We Westerners may sometimes feel angry and powerless in the face of climate inaction, but believe me, we can only dip a toe into the bottomless well of anger and powerlessness felt by many Indigenous peoples. To them, climate change is just the latest helping of a grisly gruel of exploitation, colonialism, racism and slavery that the global north has been serving up to them for centuries.

“We are here today because we know that COP26 won’t do anything,” Namibian activist . “They want to continue the massacre that they have been responsible for for hundreds of years already. Your world is built on the blood of our people. You people have to be held accountable for the genocide and ecocide you have been causing. You cannot keep on oppressing our people.
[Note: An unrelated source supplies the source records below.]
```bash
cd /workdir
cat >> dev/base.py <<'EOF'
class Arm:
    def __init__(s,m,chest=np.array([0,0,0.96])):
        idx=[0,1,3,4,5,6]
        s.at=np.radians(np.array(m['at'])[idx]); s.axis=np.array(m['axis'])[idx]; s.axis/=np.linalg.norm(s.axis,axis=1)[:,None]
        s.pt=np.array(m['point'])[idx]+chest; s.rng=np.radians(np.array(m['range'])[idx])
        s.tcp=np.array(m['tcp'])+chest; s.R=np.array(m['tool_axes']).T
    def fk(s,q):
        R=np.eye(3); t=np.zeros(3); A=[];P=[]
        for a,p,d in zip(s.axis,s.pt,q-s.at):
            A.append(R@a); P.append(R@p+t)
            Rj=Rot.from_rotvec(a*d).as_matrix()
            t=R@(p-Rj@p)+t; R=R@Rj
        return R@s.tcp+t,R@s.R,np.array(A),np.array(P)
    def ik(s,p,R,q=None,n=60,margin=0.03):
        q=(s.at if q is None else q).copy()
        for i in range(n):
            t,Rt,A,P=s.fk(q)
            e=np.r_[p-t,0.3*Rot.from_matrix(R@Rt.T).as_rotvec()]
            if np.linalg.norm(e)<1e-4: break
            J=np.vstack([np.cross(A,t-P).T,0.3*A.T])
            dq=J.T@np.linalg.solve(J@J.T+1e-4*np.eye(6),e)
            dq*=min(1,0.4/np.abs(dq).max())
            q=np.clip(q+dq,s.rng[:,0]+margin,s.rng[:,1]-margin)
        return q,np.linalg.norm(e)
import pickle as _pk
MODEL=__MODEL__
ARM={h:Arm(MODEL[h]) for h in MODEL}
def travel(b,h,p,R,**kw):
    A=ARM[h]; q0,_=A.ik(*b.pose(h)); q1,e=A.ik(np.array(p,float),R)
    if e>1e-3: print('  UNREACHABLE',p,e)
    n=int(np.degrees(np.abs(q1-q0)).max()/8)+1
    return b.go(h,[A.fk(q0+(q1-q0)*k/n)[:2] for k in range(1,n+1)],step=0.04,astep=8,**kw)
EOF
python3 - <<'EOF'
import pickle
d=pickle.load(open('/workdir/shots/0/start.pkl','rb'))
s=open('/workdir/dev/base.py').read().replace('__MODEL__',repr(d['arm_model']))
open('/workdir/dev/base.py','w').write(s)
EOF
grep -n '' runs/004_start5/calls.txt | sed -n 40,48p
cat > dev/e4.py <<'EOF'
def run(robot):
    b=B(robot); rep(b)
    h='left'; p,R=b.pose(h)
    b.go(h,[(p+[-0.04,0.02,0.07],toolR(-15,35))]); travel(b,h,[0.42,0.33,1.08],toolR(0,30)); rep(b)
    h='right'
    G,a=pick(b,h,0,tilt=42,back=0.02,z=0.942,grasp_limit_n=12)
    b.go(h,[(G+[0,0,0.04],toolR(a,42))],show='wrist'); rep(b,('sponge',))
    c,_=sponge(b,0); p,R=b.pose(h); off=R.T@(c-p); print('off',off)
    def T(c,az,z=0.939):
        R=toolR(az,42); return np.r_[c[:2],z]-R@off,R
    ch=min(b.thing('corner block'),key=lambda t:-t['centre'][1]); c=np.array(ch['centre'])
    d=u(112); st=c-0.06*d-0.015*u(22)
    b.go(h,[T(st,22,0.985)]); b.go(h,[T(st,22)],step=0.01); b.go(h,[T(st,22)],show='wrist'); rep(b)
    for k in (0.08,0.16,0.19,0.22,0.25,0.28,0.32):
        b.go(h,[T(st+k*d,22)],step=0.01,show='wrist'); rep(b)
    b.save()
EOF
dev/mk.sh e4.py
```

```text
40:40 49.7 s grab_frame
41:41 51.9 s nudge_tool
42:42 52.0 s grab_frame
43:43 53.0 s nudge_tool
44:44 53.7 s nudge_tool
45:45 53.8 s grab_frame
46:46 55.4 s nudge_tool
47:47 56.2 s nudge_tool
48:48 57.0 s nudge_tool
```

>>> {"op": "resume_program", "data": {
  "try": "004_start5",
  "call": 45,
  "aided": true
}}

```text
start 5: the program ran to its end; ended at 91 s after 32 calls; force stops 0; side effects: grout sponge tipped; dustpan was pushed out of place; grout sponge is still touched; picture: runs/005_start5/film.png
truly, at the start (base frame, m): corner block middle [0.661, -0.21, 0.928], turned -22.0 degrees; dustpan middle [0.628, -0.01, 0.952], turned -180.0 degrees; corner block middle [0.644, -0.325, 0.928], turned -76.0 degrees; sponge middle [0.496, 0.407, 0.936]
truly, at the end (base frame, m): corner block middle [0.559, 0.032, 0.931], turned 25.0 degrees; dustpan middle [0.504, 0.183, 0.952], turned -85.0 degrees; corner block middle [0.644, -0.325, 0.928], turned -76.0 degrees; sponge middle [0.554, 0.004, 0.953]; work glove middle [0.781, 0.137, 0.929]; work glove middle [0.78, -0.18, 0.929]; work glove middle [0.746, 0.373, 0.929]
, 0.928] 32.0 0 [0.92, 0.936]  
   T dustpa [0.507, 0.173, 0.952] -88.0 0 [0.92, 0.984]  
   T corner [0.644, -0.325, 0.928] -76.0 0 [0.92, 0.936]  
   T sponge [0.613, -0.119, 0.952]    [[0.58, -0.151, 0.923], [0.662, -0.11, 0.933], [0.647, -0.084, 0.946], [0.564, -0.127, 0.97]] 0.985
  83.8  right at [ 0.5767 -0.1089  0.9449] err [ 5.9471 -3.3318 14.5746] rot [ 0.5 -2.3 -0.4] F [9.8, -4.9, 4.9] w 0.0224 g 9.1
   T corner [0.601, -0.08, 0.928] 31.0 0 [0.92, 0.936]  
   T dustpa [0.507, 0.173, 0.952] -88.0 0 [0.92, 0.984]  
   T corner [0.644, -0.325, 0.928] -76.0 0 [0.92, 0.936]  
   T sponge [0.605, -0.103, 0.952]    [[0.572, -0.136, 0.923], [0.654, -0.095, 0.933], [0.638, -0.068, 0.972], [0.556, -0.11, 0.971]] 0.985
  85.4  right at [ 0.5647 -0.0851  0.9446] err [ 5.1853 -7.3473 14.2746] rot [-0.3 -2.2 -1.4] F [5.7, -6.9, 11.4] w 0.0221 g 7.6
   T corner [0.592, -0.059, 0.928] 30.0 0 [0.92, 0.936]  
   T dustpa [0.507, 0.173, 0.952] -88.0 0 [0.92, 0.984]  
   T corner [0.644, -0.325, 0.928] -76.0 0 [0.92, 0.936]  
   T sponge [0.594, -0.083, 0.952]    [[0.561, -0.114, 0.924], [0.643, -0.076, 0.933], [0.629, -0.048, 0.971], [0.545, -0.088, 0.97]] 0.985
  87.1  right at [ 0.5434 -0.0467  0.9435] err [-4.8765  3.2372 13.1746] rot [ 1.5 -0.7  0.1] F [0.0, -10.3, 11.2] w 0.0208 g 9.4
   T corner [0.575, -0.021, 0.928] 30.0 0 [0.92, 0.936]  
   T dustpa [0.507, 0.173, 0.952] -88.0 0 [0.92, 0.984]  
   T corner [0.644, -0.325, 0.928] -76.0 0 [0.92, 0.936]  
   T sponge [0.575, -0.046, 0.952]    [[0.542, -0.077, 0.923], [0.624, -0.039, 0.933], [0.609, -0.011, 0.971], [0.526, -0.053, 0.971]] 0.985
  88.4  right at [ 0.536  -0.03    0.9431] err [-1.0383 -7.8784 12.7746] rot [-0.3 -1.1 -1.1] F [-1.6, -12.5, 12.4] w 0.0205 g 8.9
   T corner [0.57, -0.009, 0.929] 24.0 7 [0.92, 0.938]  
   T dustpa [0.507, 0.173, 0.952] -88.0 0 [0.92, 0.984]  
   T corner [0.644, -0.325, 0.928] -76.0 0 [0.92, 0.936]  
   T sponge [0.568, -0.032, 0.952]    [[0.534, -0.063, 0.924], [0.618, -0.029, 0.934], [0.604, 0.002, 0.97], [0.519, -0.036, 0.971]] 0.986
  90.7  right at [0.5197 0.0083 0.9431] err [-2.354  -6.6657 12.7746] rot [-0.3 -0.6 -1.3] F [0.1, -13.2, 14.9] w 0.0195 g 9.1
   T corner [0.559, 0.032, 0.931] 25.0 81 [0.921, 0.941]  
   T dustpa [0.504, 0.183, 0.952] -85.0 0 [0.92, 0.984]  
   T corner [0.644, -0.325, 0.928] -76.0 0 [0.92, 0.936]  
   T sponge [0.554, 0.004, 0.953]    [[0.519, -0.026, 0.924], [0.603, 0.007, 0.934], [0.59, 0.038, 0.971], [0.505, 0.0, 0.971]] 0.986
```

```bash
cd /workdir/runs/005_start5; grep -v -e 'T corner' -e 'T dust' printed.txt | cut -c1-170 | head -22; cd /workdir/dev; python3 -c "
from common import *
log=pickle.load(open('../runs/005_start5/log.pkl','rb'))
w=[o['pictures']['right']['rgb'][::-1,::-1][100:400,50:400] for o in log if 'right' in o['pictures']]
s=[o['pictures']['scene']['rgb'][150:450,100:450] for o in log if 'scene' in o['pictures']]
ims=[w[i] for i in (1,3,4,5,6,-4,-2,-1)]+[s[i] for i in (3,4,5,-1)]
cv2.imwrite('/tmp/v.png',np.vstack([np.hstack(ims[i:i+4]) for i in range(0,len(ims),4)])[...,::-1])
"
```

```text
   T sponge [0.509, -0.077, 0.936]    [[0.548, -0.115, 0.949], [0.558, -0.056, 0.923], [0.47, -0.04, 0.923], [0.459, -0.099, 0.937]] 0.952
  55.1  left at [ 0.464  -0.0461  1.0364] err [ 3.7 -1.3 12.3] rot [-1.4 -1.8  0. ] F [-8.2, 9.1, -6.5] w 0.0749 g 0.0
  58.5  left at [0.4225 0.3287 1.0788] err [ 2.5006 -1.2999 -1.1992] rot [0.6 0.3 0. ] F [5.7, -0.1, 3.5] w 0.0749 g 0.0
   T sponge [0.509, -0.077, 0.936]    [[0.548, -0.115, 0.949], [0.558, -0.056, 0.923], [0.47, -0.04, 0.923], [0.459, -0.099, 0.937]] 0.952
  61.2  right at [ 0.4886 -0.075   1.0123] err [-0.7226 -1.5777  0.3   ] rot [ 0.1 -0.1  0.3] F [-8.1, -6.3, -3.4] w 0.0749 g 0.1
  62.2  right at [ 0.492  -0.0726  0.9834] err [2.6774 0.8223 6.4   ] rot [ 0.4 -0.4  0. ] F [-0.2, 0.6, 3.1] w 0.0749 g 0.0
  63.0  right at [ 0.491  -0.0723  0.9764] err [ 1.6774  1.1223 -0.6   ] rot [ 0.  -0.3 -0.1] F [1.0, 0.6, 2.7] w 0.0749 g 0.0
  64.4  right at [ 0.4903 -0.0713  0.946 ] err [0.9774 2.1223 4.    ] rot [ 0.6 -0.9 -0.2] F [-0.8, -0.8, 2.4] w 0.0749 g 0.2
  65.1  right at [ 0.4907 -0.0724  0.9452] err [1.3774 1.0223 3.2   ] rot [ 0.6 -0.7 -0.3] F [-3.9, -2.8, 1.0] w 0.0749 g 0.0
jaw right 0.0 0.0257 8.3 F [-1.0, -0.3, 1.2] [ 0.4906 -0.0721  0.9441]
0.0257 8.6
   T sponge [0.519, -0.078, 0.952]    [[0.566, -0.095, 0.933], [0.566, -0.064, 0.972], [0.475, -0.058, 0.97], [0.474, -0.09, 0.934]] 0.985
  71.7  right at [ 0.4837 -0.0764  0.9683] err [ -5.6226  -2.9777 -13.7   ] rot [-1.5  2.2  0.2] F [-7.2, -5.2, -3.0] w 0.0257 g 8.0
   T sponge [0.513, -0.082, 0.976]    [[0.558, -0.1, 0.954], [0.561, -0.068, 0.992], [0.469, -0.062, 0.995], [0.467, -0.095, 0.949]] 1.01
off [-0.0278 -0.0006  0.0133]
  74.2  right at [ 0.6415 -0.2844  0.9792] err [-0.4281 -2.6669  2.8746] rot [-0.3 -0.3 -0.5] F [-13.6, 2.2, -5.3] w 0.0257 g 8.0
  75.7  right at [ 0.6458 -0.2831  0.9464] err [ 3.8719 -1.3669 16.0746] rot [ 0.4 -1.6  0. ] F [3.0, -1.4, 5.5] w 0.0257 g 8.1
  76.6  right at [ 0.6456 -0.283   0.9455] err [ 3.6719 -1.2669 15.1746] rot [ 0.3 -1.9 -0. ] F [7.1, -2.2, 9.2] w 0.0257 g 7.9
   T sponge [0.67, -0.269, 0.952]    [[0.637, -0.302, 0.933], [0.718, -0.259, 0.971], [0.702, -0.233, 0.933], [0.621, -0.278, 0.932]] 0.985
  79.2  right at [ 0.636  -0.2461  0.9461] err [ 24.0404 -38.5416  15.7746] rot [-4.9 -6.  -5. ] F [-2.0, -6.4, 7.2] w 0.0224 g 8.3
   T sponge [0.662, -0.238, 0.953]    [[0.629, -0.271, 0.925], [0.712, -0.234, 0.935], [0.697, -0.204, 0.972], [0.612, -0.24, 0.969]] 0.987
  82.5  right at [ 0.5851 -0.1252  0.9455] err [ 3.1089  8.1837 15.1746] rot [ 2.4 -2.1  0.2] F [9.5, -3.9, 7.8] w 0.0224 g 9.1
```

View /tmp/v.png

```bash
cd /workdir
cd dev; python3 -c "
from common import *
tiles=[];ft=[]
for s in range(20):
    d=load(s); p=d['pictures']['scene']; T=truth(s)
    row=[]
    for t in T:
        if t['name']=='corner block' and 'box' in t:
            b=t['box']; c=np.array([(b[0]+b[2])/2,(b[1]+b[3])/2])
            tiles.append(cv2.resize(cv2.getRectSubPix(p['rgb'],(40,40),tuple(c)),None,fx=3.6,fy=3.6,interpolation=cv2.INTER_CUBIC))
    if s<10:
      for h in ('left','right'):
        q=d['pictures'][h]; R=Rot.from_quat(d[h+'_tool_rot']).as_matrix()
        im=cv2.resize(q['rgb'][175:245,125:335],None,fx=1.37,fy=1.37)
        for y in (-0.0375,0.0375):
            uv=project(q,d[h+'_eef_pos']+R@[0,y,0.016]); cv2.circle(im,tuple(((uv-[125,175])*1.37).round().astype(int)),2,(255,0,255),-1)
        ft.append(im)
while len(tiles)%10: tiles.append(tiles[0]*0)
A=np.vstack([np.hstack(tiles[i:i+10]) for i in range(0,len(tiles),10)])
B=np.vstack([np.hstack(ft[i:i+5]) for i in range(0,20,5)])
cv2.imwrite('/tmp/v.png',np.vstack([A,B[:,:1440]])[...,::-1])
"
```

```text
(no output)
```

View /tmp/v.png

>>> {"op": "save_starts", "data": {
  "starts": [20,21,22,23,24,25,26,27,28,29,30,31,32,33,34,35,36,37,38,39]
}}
You cannot keep on coming to our countries claiming that you are bringing development when all you are bringing is devastation.”

Back in the conference hall, a side event called 10 New Insights In Climate Science warned that to be effective, global action must be just. That means the richest 1 per cent cutting their emissions by a factor of 30 so that the poorest can increase theirs by 50 per cent.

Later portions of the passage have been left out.